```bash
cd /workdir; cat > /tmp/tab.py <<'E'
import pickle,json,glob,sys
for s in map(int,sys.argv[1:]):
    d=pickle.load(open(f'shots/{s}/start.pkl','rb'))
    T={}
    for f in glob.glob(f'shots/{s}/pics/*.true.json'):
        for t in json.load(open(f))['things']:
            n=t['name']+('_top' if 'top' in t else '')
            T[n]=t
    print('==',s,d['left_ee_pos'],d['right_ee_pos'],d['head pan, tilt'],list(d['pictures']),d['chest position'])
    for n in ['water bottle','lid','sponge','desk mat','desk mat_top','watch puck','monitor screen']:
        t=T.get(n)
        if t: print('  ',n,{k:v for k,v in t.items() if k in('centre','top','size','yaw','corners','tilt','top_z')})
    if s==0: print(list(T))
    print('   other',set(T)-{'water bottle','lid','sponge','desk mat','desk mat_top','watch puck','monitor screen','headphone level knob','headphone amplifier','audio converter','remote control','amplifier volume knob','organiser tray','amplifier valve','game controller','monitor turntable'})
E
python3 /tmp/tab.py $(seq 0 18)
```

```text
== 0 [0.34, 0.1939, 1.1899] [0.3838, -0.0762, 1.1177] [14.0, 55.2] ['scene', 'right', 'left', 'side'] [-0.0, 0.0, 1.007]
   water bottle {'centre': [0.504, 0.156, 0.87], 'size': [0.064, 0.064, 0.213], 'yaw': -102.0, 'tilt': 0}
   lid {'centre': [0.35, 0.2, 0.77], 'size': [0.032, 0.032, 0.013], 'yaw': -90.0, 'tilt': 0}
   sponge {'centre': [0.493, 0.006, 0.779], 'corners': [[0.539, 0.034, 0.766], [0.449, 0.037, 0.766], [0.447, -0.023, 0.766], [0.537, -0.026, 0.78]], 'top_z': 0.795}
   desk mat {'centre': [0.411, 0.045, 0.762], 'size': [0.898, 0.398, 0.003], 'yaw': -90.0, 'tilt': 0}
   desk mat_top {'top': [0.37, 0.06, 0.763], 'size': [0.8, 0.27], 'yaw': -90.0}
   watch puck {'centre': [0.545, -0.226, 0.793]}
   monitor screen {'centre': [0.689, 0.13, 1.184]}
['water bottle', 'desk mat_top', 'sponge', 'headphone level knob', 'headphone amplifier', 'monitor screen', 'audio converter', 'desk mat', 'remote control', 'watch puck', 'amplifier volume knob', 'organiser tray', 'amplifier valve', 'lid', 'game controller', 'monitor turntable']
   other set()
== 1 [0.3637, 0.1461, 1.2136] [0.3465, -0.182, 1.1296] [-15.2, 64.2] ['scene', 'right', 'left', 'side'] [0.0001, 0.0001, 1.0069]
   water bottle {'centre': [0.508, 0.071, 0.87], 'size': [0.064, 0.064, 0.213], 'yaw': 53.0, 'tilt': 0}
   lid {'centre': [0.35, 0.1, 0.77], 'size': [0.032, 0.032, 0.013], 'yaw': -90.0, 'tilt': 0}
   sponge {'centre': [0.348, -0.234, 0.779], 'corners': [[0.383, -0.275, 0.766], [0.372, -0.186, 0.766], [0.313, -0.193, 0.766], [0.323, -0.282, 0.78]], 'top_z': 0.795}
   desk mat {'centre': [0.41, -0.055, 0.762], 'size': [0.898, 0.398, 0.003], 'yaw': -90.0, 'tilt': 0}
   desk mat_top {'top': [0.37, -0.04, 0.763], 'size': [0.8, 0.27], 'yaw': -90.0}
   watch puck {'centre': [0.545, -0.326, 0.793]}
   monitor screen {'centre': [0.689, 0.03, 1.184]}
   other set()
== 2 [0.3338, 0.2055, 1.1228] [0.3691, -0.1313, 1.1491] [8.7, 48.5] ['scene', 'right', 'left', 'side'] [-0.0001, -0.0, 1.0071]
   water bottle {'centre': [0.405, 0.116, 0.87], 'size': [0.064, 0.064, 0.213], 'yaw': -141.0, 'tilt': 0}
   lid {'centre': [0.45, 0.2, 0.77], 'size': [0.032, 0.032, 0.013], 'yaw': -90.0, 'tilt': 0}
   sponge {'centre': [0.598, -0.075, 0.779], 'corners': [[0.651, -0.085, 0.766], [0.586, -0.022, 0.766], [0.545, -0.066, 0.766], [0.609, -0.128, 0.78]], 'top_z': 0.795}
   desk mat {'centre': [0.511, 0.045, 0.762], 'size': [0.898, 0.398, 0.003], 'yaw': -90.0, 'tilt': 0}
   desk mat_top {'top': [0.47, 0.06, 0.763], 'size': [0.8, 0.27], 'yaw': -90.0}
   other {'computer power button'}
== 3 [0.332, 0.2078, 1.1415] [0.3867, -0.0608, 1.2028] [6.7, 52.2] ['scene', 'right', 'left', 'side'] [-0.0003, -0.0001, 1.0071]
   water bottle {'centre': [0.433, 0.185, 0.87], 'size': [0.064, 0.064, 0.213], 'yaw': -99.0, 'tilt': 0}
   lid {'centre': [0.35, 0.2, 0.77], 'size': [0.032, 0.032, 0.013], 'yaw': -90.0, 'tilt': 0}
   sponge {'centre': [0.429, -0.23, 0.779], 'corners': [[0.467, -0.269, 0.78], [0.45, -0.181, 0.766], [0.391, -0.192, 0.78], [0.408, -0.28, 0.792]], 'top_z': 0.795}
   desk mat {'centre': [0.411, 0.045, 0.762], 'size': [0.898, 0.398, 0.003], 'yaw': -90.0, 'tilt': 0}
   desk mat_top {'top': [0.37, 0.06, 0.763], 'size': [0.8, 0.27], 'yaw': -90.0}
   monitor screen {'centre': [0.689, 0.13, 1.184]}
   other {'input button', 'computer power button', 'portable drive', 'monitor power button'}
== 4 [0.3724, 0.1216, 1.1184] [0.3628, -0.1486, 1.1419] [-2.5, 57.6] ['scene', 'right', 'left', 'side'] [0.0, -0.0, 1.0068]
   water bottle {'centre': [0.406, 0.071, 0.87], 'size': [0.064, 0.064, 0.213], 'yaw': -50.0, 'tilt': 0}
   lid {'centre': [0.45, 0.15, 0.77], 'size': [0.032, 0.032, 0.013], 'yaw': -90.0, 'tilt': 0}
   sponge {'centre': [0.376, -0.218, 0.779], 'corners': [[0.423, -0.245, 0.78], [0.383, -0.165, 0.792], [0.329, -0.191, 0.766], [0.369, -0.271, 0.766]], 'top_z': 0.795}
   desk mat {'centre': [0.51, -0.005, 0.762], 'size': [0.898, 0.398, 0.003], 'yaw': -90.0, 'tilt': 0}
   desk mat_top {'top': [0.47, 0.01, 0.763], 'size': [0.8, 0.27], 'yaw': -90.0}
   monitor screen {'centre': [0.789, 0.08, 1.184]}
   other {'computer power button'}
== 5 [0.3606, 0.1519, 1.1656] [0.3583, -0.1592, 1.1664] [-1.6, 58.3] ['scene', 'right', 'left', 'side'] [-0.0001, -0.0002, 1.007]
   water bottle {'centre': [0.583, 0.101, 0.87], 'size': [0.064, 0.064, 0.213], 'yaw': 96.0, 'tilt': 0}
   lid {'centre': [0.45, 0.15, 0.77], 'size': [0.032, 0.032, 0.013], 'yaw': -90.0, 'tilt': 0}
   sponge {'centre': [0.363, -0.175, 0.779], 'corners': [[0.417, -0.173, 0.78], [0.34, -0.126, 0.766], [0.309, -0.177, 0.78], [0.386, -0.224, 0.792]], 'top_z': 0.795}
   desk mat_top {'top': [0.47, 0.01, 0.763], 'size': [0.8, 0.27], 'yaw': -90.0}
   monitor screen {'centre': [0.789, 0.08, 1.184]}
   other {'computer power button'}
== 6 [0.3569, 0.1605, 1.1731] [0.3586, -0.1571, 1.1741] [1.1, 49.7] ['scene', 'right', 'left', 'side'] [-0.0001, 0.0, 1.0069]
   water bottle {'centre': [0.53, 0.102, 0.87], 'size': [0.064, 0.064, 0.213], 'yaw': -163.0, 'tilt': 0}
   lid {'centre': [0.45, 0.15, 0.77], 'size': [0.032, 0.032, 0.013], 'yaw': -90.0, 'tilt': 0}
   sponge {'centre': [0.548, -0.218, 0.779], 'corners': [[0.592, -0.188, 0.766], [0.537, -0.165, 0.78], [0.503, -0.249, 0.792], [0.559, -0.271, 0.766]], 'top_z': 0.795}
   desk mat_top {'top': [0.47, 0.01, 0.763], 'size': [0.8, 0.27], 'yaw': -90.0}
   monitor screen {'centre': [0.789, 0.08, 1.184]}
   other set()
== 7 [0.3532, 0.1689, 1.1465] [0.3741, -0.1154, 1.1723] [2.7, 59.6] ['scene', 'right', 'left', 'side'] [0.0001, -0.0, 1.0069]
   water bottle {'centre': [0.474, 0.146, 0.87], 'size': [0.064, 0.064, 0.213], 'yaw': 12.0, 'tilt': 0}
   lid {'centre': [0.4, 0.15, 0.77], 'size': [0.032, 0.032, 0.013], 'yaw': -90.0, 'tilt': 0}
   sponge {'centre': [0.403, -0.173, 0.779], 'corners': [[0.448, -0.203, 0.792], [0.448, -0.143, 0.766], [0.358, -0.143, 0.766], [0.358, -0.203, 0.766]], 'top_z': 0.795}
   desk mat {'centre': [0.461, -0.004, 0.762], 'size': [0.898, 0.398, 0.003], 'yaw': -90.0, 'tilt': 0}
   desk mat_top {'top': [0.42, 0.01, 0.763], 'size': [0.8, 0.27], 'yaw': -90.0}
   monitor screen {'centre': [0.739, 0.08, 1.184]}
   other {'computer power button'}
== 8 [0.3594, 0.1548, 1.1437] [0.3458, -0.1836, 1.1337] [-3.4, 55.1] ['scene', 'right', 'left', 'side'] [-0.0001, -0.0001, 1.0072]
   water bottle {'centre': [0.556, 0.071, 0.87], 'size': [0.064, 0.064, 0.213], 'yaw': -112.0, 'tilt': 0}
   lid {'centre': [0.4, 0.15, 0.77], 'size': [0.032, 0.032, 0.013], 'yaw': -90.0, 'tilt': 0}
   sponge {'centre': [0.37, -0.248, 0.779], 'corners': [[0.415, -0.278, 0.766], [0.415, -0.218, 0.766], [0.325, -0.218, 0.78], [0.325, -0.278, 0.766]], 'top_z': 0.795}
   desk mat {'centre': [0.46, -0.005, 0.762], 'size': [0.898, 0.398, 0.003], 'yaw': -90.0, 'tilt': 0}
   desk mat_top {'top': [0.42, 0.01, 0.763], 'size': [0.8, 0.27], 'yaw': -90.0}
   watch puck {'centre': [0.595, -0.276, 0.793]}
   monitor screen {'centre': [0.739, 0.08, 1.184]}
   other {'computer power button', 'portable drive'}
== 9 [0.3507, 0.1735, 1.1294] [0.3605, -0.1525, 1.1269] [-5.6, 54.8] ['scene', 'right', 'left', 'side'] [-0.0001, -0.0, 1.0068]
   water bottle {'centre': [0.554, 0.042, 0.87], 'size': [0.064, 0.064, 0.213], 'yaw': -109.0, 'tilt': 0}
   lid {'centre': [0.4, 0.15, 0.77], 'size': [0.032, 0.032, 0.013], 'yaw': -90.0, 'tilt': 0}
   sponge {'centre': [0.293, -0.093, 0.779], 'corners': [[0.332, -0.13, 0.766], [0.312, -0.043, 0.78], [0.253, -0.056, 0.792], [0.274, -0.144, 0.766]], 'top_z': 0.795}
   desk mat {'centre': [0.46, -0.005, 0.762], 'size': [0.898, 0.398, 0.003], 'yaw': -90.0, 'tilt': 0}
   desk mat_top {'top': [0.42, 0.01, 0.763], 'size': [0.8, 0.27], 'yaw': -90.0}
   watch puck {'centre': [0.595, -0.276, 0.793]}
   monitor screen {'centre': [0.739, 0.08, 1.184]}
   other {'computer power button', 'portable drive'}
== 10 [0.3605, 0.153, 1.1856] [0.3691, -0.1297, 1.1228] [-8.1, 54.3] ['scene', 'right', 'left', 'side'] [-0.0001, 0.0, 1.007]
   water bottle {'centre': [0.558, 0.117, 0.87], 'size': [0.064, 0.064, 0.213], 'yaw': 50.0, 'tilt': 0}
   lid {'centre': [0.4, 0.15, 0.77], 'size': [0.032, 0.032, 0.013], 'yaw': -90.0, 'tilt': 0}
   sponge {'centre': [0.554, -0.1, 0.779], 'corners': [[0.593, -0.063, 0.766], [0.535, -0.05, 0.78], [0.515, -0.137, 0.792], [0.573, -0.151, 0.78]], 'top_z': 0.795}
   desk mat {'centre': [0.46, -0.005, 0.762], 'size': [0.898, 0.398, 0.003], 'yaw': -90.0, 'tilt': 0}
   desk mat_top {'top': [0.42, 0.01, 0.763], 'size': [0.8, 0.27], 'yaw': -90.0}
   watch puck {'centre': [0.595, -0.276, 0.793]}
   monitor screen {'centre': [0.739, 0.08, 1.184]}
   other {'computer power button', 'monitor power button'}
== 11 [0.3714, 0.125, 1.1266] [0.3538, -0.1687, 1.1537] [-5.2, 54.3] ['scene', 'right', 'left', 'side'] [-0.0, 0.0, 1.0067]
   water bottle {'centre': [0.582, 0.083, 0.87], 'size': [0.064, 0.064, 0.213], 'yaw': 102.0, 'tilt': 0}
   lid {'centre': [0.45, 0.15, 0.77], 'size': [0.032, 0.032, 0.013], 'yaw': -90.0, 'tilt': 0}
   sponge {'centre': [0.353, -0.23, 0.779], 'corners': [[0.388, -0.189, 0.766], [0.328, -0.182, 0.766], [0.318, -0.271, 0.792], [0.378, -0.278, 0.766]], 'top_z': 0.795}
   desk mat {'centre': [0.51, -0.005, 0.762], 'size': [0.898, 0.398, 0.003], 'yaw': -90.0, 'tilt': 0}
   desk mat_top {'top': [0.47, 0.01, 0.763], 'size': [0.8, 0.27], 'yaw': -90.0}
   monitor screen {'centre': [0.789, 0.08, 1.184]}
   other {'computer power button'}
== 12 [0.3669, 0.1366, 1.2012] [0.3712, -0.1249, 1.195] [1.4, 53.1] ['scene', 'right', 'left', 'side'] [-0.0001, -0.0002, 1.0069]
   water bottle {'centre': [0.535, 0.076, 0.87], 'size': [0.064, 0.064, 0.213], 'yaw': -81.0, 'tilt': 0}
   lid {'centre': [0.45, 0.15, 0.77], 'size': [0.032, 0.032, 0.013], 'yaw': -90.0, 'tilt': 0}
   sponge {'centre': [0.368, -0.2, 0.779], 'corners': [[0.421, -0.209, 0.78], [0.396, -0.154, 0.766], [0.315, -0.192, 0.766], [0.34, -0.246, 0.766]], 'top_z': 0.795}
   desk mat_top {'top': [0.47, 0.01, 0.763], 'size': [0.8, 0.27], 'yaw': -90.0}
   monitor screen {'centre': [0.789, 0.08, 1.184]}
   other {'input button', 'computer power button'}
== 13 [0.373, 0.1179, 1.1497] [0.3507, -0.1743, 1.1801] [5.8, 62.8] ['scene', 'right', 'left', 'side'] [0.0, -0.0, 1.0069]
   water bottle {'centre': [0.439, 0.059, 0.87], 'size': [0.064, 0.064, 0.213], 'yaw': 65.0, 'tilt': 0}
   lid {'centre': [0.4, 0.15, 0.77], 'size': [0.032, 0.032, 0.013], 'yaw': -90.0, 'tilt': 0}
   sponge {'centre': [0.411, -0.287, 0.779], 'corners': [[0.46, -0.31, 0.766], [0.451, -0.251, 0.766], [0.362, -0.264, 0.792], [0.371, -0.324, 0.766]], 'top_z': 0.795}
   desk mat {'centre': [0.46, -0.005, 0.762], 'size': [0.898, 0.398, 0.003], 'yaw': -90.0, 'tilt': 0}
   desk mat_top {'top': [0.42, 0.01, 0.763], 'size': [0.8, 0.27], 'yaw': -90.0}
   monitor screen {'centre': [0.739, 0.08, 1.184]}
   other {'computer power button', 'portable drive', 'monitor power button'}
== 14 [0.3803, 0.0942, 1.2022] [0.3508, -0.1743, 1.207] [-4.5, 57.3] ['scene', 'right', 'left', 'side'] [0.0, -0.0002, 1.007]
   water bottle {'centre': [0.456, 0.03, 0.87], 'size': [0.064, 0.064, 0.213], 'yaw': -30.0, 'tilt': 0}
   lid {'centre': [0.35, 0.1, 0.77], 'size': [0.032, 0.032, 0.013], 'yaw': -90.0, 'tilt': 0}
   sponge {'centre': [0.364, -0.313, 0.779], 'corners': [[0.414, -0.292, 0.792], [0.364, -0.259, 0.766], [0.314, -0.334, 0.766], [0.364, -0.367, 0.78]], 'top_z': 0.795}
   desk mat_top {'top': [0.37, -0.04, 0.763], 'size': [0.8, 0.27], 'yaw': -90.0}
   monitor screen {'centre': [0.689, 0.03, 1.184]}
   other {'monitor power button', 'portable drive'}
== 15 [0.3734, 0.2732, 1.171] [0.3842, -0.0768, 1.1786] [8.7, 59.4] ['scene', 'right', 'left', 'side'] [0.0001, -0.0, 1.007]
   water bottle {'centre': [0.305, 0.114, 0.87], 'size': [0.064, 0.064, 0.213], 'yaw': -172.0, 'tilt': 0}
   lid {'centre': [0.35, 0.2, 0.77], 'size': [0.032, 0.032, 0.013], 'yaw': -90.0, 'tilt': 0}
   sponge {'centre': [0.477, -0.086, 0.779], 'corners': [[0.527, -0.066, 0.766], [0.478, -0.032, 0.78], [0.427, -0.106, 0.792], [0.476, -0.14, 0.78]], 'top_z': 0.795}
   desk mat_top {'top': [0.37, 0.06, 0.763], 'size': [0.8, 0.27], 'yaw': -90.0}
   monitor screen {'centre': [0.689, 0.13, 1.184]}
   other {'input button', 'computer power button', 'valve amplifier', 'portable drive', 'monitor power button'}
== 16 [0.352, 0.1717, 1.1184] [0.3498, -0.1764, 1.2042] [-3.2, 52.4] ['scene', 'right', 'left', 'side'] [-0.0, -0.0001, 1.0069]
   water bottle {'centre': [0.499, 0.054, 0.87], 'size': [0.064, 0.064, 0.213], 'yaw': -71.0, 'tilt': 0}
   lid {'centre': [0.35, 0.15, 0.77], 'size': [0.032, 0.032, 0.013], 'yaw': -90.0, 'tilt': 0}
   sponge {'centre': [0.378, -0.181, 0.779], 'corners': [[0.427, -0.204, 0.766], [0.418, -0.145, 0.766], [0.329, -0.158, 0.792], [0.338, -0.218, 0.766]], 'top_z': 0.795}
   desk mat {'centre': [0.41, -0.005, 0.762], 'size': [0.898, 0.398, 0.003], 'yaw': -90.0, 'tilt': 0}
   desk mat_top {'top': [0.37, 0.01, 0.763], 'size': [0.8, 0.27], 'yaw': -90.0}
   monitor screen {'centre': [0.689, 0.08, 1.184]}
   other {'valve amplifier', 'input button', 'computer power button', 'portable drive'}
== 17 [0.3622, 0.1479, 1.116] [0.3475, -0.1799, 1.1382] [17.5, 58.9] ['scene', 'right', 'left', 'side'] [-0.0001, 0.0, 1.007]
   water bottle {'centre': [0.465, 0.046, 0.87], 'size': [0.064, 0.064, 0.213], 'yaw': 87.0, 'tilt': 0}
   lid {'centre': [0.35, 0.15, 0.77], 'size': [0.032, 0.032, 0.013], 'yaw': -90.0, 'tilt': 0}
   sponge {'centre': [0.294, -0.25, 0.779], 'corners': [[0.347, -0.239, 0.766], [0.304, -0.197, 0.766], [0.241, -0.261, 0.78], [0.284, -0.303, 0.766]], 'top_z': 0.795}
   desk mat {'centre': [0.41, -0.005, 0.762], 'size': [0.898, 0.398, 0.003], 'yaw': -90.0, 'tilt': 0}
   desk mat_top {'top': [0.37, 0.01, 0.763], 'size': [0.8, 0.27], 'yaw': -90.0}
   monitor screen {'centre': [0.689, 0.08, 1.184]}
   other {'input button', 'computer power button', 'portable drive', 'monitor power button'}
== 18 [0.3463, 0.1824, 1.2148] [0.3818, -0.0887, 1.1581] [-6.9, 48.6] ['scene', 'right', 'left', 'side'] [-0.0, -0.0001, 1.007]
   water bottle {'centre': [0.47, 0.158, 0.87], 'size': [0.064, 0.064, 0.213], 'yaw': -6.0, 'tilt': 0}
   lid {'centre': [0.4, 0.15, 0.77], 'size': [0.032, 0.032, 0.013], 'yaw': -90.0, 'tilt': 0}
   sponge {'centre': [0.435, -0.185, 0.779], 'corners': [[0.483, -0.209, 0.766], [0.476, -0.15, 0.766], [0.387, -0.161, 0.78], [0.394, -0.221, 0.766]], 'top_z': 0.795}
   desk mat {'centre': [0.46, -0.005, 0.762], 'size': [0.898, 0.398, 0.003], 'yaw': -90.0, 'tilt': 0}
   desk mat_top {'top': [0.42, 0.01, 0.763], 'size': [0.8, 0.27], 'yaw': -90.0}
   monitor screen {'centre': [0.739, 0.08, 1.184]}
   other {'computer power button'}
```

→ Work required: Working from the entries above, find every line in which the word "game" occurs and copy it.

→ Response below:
    print('   other',set(T)-{'water bottle','lid','sponge','desk mat','desk mat_top','watch puck','monitor screen','headphone level knob','headphone amplifier','audio converter','remote control','amplifier volume knob','organiser tray','amplifier valve','game controller','monitor turntable'})
['water bottle', 'desk mat_top', 'sponge', 'headphone level knob', 'headphone amplifier', 'monitor screen', 'audio converter', 'desk mat', 'remote control', 'watch puck', 'amplifier volume knob', 'organiser tray', 'amplifier valve', 'lid', 'game controller', 'monitor turntable']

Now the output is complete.